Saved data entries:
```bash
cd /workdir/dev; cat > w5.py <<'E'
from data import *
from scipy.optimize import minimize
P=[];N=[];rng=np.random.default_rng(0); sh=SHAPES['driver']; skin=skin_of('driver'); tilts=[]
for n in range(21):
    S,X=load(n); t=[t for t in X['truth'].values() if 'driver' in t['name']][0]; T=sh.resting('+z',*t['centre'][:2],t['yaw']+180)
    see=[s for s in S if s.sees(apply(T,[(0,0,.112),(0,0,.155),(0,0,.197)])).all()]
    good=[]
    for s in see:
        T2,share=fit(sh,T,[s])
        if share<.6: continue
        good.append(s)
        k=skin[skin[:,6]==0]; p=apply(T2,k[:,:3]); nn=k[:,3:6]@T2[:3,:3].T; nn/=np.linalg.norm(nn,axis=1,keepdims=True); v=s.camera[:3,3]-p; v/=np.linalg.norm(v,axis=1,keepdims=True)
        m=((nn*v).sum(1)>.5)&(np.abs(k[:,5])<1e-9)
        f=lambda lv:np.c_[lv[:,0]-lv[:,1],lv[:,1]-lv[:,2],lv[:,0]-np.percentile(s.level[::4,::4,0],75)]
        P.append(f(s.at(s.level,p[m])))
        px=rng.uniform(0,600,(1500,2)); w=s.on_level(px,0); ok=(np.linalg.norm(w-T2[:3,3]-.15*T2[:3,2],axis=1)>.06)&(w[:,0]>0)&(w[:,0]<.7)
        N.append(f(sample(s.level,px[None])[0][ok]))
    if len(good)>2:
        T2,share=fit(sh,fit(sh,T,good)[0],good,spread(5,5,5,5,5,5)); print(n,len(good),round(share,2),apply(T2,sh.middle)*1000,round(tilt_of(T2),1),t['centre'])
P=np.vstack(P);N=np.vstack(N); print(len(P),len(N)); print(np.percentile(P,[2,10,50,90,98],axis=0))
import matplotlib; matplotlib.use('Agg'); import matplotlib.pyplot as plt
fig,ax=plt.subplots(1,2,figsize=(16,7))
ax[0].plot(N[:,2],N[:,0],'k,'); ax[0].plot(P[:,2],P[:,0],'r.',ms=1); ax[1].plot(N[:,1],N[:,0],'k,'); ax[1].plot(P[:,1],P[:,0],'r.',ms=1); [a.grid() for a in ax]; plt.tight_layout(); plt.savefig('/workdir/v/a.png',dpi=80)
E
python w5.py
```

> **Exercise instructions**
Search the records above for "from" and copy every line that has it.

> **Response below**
from data import *
from scipy.optimize import minimize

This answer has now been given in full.